SV40 derived replicons for persistent tissue-specific expression in replicating cells.

We have constructed SV40 derived episomic vectors for gene therapy able to undergo limited replication in human cells. In our vectors, DNA replication relies on a mutated version of the LT viral protein in which the ability to interact with p53 and pRB (and consequently its transforming activity) has been selectively eliminated. Even with a non-transforming LT, eccessive replication of SV40-derived vectors in human cells may result in target cells toxicity. In order to overcome this problem we have constructed: • “Low replication rate” vectors carrying deletions of the SV40 ORI/ses regions. • “Low copy number” vectors carrying anti-LT shRNA expression cassettes. We have achieved the tissue-specificity of our vectors in two ways, by constructing: • “Wide-range replication” vectors in which the selective expression of the transgene is driven by tissue-specific promoters. • “Restricted-range replication” vectors in which the viral LT gene is under the control of tissue-specific synthetic promoters, while the transgene expression is driven by the SV40 early promoter.
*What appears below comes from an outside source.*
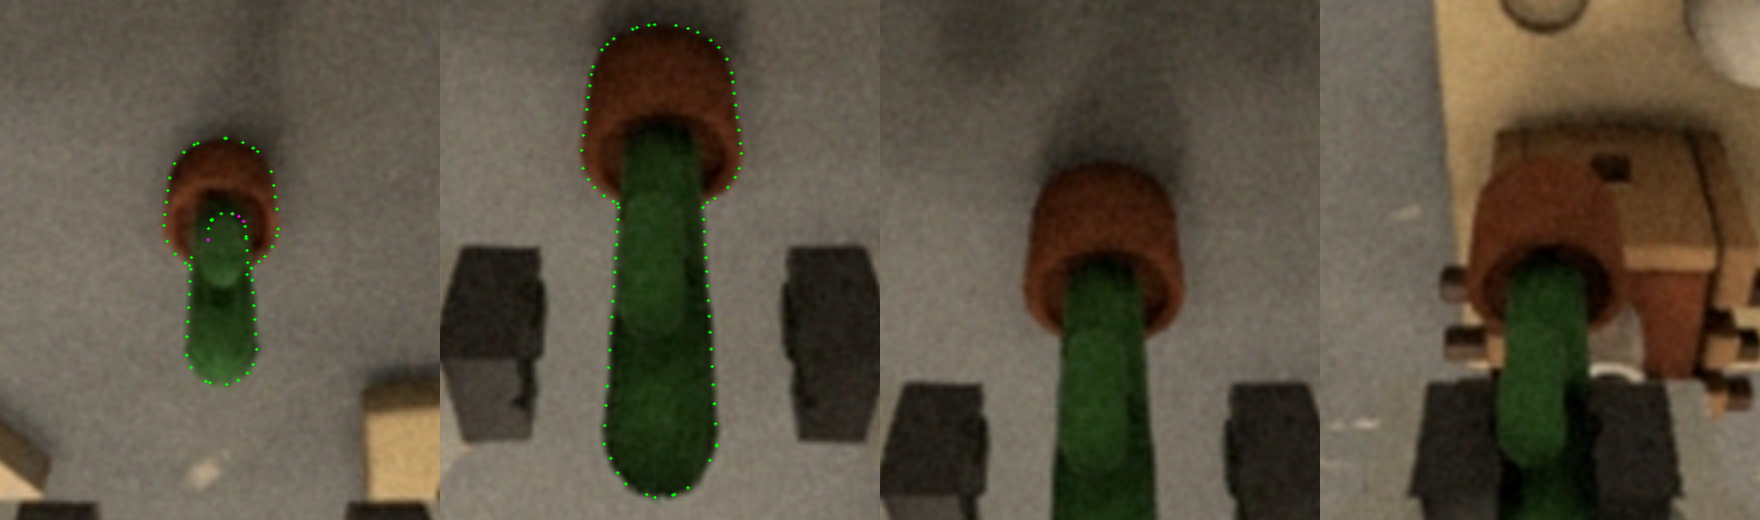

In both cases, the tissue-specificity of our vectors depends on short synthetic modular promoters, obtained by polymerization of naturally occourring cis-acting elements. In the most successful constructs we have combined the binding domains for tissue-specific and cell-cycle-specific transcription factors, thus obtaining promoters that are selectively active in replicating cells (regenerating tissues, stem cells and tumor cells).